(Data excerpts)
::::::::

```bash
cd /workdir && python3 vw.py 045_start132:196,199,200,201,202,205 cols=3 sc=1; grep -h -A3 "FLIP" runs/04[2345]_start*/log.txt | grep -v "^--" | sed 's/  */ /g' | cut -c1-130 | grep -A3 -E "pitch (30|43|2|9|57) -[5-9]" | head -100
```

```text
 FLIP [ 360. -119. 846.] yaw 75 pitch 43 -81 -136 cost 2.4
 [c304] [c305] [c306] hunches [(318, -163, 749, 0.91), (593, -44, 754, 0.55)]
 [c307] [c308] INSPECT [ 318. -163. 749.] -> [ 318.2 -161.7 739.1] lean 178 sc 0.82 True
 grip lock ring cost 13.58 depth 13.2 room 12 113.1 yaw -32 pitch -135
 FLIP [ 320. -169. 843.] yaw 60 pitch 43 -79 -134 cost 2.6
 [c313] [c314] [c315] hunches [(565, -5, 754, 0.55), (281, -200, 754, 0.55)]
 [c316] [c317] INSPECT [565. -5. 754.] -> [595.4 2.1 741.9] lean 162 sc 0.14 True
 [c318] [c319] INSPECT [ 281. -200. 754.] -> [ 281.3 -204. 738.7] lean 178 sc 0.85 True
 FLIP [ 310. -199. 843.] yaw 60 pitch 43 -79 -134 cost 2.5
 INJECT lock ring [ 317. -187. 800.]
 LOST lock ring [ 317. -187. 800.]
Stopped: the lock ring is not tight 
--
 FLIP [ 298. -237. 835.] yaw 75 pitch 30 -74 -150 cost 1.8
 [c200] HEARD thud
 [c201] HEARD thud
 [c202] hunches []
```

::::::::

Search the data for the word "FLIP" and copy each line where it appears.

cd /workdir && python3 vw.py 045_start132:196,199,200,201,202,205 cols=3 sc=1; grep -h -A3 "FLIP" runs/04[2345]_start*/log.txt | grep -v "^--" | sed 's/  */ /g' | cut -c1-130 | grep -A3 -E "pitch (30|43|2|9|57) -[5-9]" | head -100
 FLIP [ 360. -119. 846.] yaw 75 pitch 43 -81 -136 cost 2.4
 FLIP [ 320. -169. 843.] yaw 60 pitch 43 -79 -134 cost 2.6
 FLIP [ 310. -199. 843.] yaw 60 pitch 43 -79 -134 cost 2.5
 FLIP [ 298. -237. 835.] yaw 75 pitch 30 -74 -150 cost 1.8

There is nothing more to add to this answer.